Was wissen Sie über Ihre Leser?
Büch: Glaubt man Google-Analytics und Facebook, ist die Mehrheit zwischen 25 und 45 Jahren und zu 55 Prozent weiblich.
Schwörbel: Wir wollen in den nächsten Monaten unsere Abonnenten noch besser kennenlernen und hatten unter anderem dafür vor wenigen Tagen unser erstes Mitgliedertreffen. Da waren junge Studierende dabei und solche über 60. Also die ganze Bandbreite.
Vor fünf Jahren gab es einen Hype um die sogenannen hyperlokalen Blogs und Angebote, sie galten als Zukunft des Lokaljournalismus. In Berlin sind eigentlich nur Ihre beiden wirklich relevant. Wieso funktioniert das zum Beispiel in Charlottenburg nicht?

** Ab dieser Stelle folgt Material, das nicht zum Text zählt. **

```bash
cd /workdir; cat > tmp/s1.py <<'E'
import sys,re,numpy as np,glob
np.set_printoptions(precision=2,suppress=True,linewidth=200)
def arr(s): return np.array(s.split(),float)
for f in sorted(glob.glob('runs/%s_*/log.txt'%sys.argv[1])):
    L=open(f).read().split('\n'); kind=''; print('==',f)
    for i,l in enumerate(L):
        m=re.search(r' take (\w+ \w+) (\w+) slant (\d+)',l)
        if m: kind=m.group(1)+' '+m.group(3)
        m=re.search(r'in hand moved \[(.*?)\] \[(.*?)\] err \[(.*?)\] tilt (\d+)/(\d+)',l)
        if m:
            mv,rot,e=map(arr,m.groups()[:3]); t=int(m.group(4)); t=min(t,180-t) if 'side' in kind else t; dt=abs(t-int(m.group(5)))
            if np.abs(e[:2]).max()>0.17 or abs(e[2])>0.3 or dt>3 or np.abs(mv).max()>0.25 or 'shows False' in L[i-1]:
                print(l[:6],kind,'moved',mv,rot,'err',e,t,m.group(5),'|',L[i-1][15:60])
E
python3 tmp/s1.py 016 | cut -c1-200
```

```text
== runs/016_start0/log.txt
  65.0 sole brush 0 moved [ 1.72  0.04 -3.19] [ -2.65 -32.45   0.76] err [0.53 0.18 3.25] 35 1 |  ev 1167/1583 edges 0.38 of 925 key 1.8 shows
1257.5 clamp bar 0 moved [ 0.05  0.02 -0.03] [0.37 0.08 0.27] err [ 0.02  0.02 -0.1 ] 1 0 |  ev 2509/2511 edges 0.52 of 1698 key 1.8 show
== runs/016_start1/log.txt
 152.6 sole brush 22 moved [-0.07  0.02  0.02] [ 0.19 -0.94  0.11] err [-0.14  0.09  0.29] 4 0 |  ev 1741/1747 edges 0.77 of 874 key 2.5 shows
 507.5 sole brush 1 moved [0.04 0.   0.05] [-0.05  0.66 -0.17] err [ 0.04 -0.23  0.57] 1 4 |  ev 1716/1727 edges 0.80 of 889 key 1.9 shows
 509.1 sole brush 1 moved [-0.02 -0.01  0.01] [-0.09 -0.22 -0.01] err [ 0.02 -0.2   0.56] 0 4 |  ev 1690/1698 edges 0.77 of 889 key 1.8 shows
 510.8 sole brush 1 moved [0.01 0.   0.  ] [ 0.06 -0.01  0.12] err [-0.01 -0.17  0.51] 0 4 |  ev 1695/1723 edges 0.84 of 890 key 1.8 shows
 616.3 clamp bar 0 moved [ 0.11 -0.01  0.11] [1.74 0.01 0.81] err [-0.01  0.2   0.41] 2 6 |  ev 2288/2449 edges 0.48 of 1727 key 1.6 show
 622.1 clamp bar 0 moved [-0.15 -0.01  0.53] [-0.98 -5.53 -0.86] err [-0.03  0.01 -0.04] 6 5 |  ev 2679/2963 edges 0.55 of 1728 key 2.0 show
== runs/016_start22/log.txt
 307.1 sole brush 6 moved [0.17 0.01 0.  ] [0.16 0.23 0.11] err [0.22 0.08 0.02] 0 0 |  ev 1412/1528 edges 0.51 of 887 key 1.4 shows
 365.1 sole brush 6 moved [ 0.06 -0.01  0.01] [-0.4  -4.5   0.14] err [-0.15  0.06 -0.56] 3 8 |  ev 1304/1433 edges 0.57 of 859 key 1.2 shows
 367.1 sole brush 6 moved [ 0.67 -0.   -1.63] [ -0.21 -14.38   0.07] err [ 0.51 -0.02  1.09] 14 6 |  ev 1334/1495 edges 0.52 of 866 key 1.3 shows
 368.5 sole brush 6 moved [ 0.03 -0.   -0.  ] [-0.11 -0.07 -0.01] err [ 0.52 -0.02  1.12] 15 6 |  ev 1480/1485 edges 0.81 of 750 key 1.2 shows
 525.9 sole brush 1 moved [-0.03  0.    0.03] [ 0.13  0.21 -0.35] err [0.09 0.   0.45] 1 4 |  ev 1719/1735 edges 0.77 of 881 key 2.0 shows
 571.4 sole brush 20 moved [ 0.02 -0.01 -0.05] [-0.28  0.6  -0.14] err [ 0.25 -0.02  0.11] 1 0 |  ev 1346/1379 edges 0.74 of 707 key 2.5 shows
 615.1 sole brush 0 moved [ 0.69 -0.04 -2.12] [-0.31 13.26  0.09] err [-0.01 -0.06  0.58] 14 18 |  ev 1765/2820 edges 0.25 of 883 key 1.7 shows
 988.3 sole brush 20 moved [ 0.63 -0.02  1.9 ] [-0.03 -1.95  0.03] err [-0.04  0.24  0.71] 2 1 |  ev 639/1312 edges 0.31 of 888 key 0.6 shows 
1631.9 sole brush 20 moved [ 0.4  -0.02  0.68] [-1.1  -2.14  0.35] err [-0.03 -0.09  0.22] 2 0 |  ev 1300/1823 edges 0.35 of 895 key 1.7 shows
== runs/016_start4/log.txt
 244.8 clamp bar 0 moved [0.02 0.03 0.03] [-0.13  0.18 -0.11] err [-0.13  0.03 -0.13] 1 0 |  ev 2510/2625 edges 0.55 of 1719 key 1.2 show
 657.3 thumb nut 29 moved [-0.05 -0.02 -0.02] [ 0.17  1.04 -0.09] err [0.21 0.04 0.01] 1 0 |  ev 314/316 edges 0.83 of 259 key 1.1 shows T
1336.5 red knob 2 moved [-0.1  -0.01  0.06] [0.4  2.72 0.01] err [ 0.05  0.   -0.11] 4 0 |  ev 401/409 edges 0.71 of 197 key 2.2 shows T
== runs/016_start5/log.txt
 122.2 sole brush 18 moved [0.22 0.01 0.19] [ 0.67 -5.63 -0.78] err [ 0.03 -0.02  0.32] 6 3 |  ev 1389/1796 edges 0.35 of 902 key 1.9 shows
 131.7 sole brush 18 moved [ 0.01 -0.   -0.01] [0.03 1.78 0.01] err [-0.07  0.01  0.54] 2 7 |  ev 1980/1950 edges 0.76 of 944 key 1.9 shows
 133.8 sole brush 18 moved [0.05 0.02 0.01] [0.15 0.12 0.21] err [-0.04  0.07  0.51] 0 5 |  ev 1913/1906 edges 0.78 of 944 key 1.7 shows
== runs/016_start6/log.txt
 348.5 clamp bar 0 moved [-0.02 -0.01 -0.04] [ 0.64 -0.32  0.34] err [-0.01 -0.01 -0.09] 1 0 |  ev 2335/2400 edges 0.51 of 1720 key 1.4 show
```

Büch: Das würde auch dort funktionieren. Aber es macht einfach keiner.
Warum?
Büch: Weil es wahnsinnig viel Arbeit ist. Man braucht Leute, die Lust haben, ohne gleich das große Geld sehen zu wollen. Man braucht auch Leute, die dort wohnen. Die Hälfte der richtig guten Geschichten läuft einem einfach über den Weg.
Schwörbel: Wir waren vielleicht einfach naiv genug, um unser Projekt zu starten. Und ja, wir haben das hingekriegt mit der Einführung des Abonnentenmodells, aber wir sind erst am Anfang und müssen noch wachsen. Das schreckt Gründer vielleicht ab. Ich verstehe vor allem nicht, warum die Berliner Verlage das nicht als Chance begreifen. Wir sind ein super Innovationslabor, die Investitionen sind vergleichsweise gering und es gibt klare Signale, dass es klappt!
Zurück zum Hype.
Schwörbel: Der Hype war genauso übertrieben wie jetzt die Enttäuschung. Wir brauchen eine nüchterne Einschätzung, was möglich ist. Ich hoffe, dass sich in anderen Stadtteilen verlagsunabhängige Publikationen entwickeln – wie in den achtziger Jahren die Stadtmagazine.
Aber genau das wurde doch vor fünf Jahren vorhergesagt – und ist eben nicht eingetreten.
Büch: Es geht halt nicht so schnell. Hyperlokale Berichterstattung ist zudem eine Besonderheit Berlins. Weil die Stadt so groß ist, und wir für 300.000 Menschen in Neukölln berichten können. In München würde das in dieser Form nicht funktionieren, weil da die Stadtteile kleiner sind.